Aux portraits ultra pompeux et vaguement psychanalytiques qu’on avait dressé de Ray Charles (Ray) ou de Johnny Cash (Walk the line), Michael Jackson n’a pas eu droit. Et c’est heureux tant son histoire est connue de tous. Et puis on se demande bien qui aurait pu l’incarner. Cate Blanchett ? Seul un portrait à la Todd Haynes (I’m not there) pouvait lui rendre justice de ce côté de la fiction. Mais pressés par le temps, les producteurs de la tournée This is it (qui devait signer le grand retour de MJ à la scène et marquer sa révérence au public) n’ont pas eu d’autre choix que de rentabiliser leur investissement par la sortie mondiale du making-of des répétitions. Un peu comme en 1969 quand le festival de Woodstock était devenu gratuit et qu’il avait fallu trouver ailleurs des sources de revenus.

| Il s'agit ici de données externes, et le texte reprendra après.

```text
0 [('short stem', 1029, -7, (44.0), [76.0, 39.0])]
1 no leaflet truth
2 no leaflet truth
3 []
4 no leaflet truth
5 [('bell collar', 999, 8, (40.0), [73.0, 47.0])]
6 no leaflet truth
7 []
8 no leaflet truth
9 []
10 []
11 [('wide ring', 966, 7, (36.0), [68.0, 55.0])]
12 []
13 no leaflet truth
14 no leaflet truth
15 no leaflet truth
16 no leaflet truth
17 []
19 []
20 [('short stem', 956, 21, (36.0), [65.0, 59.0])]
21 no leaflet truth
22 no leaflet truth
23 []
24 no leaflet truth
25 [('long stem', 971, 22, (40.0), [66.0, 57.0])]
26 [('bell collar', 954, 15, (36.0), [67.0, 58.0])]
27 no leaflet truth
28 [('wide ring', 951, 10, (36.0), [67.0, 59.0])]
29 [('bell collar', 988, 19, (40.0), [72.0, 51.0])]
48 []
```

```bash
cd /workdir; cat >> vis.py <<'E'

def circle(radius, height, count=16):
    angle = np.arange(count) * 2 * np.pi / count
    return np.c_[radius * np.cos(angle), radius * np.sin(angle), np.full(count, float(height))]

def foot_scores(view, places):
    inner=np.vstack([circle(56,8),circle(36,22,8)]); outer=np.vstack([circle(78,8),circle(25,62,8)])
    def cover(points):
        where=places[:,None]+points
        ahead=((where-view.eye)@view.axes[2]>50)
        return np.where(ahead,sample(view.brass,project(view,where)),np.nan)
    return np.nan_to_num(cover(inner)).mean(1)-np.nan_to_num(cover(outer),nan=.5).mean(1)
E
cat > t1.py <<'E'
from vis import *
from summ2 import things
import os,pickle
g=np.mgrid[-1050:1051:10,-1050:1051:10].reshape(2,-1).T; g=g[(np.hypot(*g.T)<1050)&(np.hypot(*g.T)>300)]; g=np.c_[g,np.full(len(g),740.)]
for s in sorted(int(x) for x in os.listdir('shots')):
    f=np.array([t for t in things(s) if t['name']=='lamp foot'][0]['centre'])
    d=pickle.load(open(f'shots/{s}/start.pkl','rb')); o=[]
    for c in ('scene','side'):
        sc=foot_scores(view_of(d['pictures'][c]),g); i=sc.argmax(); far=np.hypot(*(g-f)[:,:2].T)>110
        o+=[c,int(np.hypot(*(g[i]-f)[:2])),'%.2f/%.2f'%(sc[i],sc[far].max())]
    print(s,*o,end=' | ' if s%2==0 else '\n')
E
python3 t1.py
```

Filmé et vendu comme un concert (cette sortie mondiale limitée à deux semaines, comme s’il ne faisait que passer sur terre pour s’en aller poursuivre sa tournée sur la lune), This is it avait toutes les chances de n’être qu’une compilation montée à la va-vite, sortie pour satisfaire l’appétit religieux de millions de fans pas rassasiés de s’être appropriés jusqu’à la vie de l’idole. Et pourtant, on peut trouver à ce film (réalisé par le metteur en scène de la tournée, belle leçon d’arrivisme) de vraies belles lueurs. Chacune des apparitions de MJ sur scène était conçue comme un clip en live (derrière lui, un fond vert permettait de placer la star dans tous les décors imaginés). Tant et si bien que le spectacle en lui-même était déjà très cinématographique. Inséré par exemple dans un détournement de Gilda destiné à le placer au côté des grands mythes du cinéma américain, la plastique de MJ trouble face aux lignes moins fardées de Bogart et Hayworth, l’une l’aguichant, l’autre le poursuivant.
Si le film a les défauts qu’une demande pressante de commémoration par l’image ne permet pas d’éviter, il a aussi le mérite de replacer MJ dans son contexte de toujours, loin des affaires, des ragots et des malentendus : la musique. Où l’on voit le maître s’acharner sur une note, un rythme, un son pour en obtenir le meilleur effet. Et c’est presque sous un jour nouveau que l’on découvre Jackson, drôle, émouvant, persuadé de son génie et tout aussi persuasif. En ne le montrant qu’à l’oeuvre, de manière un peu trop maline et manipulatrice (MJ ne s’exprime pas, seuls ses proches collaborateurs parlent), This is it redonne à MJ un peu de ce que sa mythification lui avait soustrait : son humanité. « This is him », en somme.